Человек с птичьей головкой отер о передник ладони и по локоть окунул длинные руки в лохань с едва тепловатой водой. За лоханью, в двух десятках футах к западу, возвышалась поросшая пышными папоротниками стена, в стене различался арочный проход. За проходом лежала освещенная шестью лампами комната.

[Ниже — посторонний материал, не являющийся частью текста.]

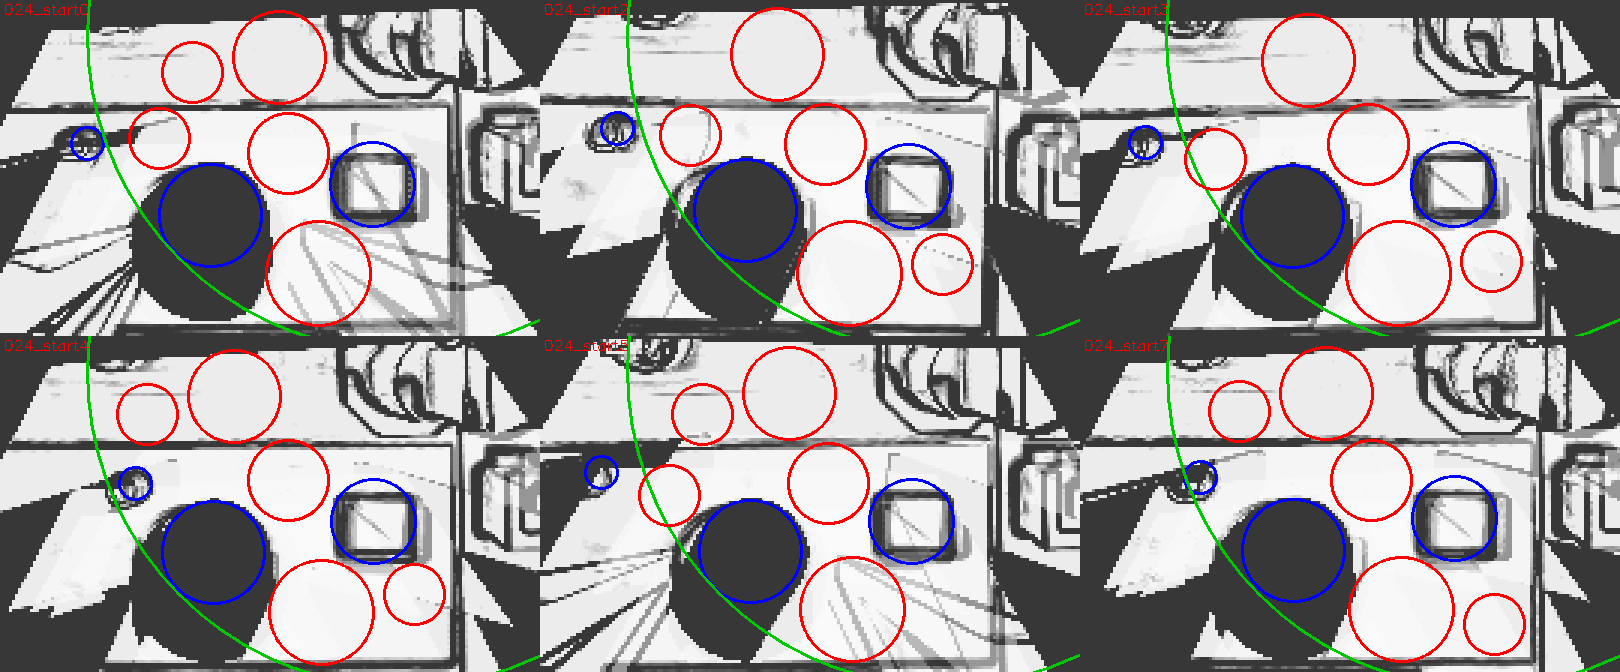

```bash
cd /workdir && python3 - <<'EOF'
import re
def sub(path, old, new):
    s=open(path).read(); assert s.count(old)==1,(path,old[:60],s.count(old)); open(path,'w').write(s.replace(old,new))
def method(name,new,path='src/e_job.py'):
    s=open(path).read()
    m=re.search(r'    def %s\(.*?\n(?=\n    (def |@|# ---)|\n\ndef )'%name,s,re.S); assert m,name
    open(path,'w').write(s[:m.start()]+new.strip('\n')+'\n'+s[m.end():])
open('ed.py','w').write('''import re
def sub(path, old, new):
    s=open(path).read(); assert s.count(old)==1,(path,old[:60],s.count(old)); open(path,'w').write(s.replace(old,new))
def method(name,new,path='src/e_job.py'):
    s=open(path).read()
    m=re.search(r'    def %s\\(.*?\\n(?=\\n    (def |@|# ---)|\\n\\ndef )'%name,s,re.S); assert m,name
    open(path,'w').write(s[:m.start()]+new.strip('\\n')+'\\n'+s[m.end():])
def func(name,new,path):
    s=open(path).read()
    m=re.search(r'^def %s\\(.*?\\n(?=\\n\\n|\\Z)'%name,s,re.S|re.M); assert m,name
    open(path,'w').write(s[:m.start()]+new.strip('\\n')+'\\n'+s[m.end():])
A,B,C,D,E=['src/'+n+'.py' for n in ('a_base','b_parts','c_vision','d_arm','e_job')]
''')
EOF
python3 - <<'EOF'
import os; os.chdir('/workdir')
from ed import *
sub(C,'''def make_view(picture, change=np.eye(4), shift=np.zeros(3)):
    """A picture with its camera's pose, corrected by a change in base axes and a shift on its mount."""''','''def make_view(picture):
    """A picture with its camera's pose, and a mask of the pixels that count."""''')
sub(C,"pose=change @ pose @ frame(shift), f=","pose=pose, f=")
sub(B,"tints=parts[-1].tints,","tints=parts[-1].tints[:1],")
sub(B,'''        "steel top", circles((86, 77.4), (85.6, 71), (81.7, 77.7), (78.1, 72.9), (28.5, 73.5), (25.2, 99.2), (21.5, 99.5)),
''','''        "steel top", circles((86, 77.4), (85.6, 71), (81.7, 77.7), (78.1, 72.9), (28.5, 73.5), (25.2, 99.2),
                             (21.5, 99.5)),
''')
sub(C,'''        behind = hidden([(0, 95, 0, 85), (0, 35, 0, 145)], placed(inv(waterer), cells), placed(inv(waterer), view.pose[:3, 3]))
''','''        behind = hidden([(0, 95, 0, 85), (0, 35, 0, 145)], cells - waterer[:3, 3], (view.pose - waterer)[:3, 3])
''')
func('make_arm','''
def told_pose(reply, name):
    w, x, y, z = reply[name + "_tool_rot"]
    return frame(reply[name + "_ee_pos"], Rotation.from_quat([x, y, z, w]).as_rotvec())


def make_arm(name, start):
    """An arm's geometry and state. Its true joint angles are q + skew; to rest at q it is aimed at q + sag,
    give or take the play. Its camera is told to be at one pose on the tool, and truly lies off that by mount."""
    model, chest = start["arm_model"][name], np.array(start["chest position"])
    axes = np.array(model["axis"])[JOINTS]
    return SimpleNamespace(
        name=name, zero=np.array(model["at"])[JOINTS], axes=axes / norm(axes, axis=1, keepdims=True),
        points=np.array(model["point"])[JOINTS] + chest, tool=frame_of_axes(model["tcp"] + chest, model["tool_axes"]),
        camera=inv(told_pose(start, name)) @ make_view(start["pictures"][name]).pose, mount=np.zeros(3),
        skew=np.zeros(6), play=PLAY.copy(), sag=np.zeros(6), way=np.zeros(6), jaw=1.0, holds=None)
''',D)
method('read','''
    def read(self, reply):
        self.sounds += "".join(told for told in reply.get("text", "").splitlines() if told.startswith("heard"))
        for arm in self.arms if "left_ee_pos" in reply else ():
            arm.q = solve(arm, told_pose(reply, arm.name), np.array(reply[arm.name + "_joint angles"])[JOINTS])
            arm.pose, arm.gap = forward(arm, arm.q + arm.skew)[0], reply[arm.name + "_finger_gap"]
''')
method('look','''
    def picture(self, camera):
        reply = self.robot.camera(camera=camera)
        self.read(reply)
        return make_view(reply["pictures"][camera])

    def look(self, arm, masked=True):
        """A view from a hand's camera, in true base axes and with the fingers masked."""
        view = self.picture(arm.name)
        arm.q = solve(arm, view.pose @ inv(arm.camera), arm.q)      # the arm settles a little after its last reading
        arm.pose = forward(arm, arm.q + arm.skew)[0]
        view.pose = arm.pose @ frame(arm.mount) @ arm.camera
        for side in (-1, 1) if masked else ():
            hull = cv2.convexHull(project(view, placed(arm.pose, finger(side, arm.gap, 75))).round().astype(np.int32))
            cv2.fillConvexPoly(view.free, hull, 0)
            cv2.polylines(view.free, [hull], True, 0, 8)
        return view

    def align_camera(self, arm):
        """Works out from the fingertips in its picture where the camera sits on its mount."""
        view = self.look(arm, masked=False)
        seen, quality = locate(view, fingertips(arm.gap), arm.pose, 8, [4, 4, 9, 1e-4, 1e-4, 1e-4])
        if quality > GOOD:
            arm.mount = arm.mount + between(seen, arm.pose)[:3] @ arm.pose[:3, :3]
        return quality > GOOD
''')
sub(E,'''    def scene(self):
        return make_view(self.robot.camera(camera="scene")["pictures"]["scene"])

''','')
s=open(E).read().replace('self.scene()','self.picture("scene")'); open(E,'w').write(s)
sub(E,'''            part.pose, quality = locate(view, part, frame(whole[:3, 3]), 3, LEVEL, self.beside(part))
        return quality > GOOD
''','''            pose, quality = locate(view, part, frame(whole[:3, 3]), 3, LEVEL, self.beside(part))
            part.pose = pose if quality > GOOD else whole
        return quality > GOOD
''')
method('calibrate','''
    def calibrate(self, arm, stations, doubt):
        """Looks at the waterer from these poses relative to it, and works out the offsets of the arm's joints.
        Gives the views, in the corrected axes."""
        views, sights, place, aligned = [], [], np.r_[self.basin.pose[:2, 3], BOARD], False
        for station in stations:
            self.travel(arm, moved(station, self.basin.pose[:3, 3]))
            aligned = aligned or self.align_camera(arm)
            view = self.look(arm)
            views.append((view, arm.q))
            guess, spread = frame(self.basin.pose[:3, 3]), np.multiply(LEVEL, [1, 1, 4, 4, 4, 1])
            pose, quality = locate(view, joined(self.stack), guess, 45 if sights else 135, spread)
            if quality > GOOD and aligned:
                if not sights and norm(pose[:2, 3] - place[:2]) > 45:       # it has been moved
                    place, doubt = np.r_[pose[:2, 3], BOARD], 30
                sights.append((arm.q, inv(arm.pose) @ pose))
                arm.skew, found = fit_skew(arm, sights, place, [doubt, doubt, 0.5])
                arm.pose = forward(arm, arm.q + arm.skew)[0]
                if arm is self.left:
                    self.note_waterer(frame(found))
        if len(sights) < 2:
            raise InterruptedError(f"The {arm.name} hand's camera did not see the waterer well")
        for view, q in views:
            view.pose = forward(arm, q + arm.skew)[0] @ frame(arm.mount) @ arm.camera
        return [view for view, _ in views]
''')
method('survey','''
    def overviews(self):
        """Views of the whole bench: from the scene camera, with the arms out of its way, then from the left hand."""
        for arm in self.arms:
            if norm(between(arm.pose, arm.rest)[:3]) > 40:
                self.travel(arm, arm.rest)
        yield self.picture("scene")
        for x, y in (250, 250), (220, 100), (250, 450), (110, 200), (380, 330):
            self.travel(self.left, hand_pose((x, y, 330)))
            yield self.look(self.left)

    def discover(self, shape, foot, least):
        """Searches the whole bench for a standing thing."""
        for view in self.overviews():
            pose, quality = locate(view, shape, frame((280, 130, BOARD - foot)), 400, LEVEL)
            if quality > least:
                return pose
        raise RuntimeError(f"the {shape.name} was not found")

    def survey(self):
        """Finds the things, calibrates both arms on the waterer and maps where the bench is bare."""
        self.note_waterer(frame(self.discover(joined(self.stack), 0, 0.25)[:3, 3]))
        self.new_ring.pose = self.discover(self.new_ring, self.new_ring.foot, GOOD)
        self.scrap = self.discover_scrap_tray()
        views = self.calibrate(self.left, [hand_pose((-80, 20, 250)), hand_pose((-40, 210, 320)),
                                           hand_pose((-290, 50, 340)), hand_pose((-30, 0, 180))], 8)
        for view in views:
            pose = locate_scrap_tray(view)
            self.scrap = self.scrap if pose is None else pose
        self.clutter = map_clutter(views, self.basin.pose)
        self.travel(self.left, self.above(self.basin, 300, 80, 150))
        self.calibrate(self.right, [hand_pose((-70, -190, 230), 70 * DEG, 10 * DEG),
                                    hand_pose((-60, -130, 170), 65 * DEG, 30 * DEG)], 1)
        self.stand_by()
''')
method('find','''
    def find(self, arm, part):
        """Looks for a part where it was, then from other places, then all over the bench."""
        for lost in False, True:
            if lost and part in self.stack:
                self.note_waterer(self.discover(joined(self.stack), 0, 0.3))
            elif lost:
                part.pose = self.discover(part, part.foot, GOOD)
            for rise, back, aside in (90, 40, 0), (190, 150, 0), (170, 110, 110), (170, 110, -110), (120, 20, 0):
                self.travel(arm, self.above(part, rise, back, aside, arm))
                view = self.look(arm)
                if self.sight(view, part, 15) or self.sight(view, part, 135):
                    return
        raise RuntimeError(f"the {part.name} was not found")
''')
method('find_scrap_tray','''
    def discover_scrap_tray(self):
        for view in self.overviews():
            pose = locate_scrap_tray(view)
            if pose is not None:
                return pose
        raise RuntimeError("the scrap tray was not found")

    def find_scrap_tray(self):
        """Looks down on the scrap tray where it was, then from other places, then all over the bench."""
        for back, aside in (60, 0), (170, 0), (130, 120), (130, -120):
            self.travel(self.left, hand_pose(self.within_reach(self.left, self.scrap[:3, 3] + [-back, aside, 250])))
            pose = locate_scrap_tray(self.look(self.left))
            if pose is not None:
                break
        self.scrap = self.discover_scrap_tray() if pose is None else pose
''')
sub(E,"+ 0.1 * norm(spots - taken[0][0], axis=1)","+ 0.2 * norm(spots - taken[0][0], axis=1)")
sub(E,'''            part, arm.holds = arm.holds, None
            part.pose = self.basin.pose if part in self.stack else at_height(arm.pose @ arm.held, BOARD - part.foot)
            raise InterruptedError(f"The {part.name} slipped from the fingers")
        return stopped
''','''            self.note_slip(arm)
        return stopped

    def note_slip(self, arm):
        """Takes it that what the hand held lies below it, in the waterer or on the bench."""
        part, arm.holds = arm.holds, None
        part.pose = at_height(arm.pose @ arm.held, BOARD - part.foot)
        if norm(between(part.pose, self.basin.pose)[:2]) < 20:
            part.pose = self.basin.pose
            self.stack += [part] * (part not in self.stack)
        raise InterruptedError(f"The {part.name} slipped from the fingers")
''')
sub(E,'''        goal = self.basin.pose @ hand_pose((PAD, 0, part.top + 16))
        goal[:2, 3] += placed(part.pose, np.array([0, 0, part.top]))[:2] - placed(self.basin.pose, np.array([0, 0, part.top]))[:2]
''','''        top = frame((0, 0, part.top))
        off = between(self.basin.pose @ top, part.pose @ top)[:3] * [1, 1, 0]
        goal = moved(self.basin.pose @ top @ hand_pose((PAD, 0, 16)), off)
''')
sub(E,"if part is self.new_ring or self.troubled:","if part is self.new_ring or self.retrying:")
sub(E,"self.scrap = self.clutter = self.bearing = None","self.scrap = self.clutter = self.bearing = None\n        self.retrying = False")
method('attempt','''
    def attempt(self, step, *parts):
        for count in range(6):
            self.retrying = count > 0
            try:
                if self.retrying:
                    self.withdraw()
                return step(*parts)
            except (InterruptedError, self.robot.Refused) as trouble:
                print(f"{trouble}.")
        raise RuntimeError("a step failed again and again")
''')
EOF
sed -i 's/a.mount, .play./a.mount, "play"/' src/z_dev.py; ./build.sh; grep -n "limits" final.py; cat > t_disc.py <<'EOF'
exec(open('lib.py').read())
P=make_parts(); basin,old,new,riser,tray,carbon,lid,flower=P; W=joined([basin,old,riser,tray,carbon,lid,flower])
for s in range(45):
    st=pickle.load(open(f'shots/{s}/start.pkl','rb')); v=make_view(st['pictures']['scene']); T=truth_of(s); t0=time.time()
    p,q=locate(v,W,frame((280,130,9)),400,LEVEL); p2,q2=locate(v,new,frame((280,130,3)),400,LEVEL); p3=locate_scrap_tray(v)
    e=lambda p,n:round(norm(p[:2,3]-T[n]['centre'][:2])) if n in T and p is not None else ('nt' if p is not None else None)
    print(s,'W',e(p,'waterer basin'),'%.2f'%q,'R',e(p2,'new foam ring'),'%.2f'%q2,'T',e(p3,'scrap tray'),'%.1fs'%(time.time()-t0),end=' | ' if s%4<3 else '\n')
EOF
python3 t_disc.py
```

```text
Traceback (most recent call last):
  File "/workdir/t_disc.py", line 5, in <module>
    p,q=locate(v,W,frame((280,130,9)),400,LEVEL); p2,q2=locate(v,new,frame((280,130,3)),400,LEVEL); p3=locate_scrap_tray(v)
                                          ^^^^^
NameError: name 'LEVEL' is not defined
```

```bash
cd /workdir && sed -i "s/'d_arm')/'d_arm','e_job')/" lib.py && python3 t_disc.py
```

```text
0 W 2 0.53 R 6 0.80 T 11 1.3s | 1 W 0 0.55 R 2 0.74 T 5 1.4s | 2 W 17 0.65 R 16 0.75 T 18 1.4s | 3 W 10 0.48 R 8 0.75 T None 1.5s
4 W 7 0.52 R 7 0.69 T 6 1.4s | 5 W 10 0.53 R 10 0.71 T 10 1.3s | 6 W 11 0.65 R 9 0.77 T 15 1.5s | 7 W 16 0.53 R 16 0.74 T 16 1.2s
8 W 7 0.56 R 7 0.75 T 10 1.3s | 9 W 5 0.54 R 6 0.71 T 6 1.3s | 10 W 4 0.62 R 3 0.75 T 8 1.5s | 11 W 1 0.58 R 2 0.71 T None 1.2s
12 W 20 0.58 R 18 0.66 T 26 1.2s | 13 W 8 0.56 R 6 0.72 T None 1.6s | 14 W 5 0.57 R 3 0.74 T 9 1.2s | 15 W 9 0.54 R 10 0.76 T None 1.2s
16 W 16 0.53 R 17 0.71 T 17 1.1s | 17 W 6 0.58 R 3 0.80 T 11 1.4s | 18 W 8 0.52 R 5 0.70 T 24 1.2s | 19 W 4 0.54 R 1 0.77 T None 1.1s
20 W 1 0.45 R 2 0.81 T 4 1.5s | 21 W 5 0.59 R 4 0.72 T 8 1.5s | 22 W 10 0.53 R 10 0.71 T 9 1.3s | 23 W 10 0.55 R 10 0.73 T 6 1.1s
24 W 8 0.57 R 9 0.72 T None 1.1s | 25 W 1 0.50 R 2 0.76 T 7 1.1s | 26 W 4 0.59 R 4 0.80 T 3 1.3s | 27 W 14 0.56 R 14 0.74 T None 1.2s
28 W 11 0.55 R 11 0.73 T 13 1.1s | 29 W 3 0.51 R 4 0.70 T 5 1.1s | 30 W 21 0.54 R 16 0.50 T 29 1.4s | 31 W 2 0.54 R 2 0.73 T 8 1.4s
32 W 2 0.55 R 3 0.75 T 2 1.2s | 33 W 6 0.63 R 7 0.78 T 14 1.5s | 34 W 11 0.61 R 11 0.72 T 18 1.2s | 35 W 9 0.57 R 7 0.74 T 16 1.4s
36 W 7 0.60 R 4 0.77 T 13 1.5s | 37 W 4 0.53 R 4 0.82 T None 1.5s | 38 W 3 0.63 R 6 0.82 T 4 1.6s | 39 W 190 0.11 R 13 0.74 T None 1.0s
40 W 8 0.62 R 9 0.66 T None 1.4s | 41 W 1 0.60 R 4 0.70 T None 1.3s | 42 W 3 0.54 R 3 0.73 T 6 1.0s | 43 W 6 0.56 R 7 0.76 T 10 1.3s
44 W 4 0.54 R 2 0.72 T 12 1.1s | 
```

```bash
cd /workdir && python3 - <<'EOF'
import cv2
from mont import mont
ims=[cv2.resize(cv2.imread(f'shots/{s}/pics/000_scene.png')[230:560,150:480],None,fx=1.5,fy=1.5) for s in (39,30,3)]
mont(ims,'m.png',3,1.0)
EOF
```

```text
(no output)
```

Здесь, в этом осененном папоротниками покое с расставленными по нему отражающими свет ламп потрескавшимися, побитыми зеркалами, обосновалось целое общество. Одни его члены лежат, развалясь, на заплесневелых кушетках, другие, выпрямившись, сидят на плетеных стульях, третьи толпятся вокруг стоящего в середине покоя стола.
Они ведут бессвязные разговоры, но, заслышав гиканье птицеголового, примолкают. Гиканье это они слышали уже тысячи раз, непривычность его давно притупилась, и все же они вслушиваются, словно впервые.
На краю прогнившей кушетки сидит, подперев костлявыми кулаками большое, осененное бородой лицо, древний старик. На другом краю горбится, подобрав под кушетку ноги, его столь же древняя супруга. Все трое (старик, жена, кушетка) являют собой картину благородного одряхления.
Старик сидит очень спокойно, лишь время от времени поднимая руку и вглядываясь во что-то, ползущее по его запястью.
Жена старика более деятельна – здесь, там, повсюду вокруг нее свисают разноцветные нити пряжи, отчего она выглядит увешанной целыми гирляндами их. Старуха, чьи глаза воспалены и красны, давно забросила всякую мысль о вязании и теперь коротает время в попытках распутать завязавшиеся в пряже узлы. Было время, совсем уж давнее, когда она понимала, что делает, были и времена еще более далекие, когда всякий узнавал ее по стрепету спиц. Тот составлял часть, пусть и крошечную, Подречья.
Теперь уж не то. Теперь она вся ушла в распутывание пряжи. Время от времени старуха поднимает глаза и встречается взглядом с мужем, и они обмениваются улыбками, трогательно нежными. Маленький ротик ее копошится, словно она хочет что-то сказать, но это лишь шевеление морщинистых губ, к словам оно отношения не имеет. У старика же ничего нельзя разглядеть за длинной волосяной вуалью бороды; где там у него рот, непонятно… вся его любовь изливается лишь через глаза. В занятии жены он не участвует, зная, что оно – единственная ее радость, и что узлы и перевивы нитей наверняка ее переживут.
Впрочем на этот раз старушка, услышав гиканье, поднимает голову от работы.
– Иона, милый, – произносит она, – ты здесь?
– Конечно здесь, любовь моя. Что такое? – откликается старик.
– Мысли мои убрели в прошлое… в те времена… почти еще до того, как я… почти как если бы… чем же я тогда занималась? Не могу припомнить… никак не могу…
– Конечно, белочка моя; все было так давно.
– Но одно я помню, Иона, милый, хотя были ль мы вместе… ох, конечно же были. Мы ведь убежали, правда, упорхнули, как два перышка, от наших врагов. Какие мы были красивые, Иона, я и ты, скакавший рядом со мною по лесу… ты слушаешь, дорогой?
– Конечно, конечно…
– Ты был моим принцем.
– Да, белочка моя, так и было.
– Я устала, Иона… так устала.
– А ты откинься назад, дорогая.
Он попытался выпрямиться, чтобы коснуться ее, но не смог, поскольку первое же движение отозвалось в нем приступом боли.
Один из четверых, играющих на мраморном столе в карты, оборачивается на негромкий стон, но так и не сумев понять, откуда тот взялся, снова возвращается к изучению своих карт. Другим, кто услышал стон, оказывается практически голый младенец, ползущий к дряхлой чете, волоча за собой левую ногу, как если бы та была мертвым, никчемным придатком.